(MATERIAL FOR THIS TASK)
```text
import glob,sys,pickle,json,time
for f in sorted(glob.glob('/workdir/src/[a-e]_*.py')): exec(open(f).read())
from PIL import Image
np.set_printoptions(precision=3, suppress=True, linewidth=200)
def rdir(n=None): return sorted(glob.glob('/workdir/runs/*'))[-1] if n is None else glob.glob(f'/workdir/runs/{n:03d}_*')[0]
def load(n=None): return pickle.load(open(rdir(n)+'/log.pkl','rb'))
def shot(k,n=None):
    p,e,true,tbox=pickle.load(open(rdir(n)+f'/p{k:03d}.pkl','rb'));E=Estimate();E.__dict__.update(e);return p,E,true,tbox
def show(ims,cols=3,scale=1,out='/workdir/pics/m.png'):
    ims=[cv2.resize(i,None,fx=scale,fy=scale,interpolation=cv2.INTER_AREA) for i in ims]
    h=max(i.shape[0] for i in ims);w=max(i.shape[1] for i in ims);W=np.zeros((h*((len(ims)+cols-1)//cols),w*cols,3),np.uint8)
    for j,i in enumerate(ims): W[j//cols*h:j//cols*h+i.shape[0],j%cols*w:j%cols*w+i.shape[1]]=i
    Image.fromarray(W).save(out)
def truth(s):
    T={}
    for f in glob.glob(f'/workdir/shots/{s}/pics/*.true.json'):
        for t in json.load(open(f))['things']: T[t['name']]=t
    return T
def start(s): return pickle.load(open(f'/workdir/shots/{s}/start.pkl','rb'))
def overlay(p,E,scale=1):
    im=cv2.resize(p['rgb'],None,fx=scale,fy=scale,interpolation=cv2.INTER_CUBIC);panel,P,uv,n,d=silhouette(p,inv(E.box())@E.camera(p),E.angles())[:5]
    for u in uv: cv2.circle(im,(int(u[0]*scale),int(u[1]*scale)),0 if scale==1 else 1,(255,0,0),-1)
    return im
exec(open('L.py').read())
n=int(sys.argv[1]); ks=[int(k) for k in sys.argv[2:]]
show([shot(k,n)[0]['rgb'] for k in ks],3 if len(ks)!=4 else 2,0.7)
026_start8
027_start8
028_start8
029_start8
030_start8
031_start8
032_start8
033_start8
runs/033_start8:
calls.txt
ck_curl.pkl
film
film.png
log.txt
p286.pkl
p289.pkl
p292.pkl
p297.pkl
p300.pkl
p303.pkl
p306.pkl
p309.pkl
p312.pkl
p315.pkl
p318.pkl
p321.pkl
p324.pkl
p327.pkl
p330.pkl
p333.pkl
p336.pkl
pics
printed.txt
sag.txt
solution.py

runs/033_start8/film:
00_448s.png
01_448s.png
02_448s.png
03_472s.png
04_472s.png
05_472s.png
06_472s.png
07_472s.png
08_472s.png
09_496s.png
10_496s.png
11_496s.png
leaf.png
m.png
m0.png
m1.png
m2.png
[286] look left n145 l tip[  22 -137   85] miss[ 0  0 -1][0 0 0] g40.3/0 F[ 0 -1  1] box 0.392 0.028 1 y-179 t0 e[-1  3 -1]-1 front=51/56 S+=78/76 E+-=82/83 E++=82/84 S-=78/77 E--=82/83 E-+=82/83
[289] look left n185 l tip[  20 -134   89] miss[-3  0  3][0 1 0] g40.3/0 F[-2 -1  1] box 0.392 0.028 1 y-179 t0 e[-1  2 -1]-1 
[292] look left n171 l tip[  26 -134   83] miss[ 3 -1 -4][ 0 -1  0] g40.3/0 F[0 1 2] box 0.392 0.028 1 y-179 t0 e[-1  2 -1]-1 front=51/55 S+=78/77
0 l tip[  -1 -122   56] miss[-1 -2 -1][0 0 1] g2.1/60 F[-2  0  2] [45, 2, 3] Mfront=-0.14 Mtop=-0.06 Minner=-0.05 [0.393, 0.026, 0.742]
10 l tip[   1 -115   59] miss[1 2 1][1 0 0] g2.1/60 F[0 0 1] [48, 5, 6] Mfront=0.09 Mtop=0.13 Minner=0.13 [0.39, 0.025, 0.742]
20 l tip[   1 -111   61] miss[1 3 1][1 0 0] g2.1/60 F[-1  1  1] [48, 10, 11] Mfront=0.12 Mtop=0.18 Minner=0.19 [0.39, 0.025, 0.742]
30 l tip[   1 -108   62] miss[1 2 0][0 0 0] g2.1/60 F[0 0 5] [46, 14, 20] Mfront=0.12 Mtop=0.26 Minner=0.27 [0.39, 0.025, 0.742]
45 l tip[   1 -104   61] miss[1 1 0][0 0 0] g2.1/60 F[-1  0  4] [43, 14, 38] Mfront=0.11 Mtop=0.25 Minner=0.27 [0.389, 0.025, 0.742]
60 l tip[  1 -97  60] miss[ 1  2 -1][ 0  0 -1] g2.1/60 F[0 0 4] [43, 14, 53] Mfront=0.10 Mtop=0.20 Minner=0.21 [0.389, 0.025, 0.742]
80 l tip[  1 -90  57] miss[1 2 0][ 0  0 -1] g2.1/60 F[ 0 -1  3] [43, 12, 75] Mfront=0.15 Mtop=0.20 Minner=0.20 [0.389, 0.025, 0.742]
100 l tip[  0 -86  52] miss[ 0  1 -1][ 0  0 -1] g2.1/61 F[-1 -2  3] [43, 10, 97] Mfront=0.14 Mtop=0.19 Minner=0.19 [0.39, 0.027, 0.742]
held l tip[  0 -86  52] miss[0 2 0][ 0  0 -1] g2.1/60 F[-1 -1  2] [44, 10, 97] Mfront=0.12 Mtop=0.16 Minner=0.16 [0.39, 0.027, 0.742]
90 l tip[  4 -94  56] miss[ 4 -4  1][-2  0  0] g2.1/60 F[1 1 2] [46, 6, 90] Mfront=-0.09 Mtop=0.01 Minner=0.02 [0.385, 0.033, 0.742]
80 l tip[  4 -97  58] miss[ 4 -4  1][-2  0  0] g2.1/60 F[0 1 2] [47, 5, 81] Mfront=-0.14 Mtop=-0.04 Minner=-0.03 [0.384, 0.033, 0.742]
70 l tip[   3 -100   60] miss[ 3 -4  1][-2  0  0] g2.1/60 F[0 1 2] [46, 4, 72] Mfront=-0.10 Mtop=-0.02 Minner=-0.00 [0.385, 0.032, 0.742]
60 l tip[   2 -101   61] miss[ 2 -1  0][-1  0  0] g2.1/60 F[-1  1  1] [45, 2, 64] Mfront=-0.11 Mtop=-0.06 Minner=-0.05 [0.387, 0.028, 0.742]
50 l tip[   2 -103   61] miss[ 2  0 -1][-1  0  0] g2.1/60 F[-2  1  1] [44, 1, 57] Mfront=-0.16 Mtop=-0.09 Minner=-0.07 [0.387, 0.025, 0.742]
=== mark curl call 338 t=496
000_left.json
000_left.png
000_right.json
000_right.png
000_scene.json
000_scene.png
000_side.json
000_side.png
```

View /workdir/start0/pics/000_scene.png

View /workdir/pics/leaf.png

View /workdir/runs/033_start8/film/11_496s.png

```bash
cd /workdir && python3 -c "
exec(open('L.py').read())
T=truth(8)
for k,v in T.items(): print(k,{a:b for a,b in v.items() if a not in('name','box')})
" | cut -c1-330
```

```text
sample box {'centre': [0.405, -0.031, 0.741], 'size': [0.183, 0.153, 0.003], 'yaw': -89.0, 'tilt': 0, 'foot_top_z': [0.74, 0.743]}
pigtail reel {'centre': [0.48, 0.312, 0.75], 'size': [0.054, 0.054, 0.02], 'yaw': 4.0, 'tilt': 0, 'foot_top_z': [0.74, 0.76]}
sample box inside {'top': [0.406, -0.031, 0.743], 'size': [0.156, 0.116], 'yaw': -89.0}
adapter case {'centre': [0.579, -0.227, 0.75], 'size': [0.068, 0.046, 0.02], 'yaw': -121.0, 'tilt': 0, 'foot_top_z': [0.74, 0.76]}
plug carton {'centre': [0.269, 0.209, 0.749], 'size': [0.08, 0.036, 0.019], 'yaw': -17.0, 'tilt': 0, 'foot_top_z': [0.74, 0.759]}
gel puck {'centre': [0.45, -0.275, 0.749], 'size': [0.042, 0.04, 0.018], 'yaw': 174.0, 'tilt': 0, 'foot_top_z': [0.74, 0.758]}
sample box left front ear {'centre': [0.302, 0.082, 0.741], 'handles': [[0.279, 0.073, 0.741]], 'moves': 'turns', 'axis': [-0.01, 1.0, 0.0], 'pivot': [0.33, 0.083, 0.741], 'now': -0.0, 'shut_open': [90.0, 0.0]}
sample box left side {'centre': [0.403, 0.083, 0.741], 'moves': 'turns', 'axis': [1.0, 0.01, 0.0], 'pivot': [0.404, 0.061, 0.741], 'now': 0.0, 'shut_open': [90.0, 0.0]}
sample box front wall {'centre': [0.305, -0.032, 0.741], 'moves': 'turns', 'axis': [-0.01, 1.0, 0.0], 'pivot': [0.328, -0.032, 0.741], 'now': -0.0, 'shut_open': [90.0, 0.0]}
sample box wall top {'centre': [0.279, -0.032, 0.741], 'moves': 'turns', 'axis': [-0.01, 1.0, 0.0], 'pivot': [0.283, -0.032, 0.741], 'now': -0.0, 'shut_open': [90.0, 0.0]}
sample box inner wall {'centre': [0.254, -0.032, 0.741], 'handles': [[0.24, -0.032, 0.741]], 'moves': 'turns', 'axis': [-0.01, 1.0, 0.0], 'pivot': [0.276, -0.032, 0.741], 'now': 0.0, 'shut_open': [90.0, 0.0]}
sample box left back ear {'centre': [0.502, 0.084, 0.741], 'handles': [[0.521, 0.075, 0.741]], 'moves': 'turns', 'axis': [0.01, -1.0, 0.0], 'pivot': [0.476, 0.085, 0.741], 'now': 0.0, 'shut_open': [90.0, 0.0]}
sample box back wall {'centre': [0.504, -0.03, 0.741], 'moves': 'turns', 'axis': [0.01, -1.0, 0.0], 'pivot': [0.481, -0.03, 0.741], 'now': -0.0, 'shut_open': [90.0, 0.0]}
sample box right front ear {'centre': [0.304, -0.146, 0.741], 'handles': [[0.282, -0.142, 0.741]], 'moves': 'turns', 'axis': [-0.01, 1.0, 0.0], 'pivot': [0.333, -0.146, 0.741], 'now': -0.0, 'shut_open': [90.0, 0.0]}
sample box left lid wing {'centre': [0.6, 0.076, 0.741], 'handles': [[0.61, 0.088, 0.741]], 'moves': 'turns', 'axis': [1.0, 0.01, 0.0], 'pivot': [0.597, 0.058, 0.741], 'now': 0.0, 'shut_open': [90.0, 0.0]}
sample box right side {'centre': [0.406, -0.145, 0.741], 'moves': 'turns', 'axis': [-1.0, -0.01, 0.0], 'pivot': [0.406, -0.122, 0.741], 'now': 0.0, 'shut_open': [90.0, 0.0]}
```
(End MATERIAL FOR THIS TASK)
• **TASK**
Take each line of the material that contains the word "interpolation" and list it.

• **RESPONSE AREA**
    ims=[cv2.resize(i,None,fx=scale,fy=scale,interpolation=cv2.INTER_AREA) for i in ims]
    im=cv2.resize(p['rgb'],None,fx=scale,fy=scale,interpolation=cv2.INTER_CUBIC);panel,P,uv,n,d=silhouette(p,inv(E.box())@E.camera(p),E.angles())[:5]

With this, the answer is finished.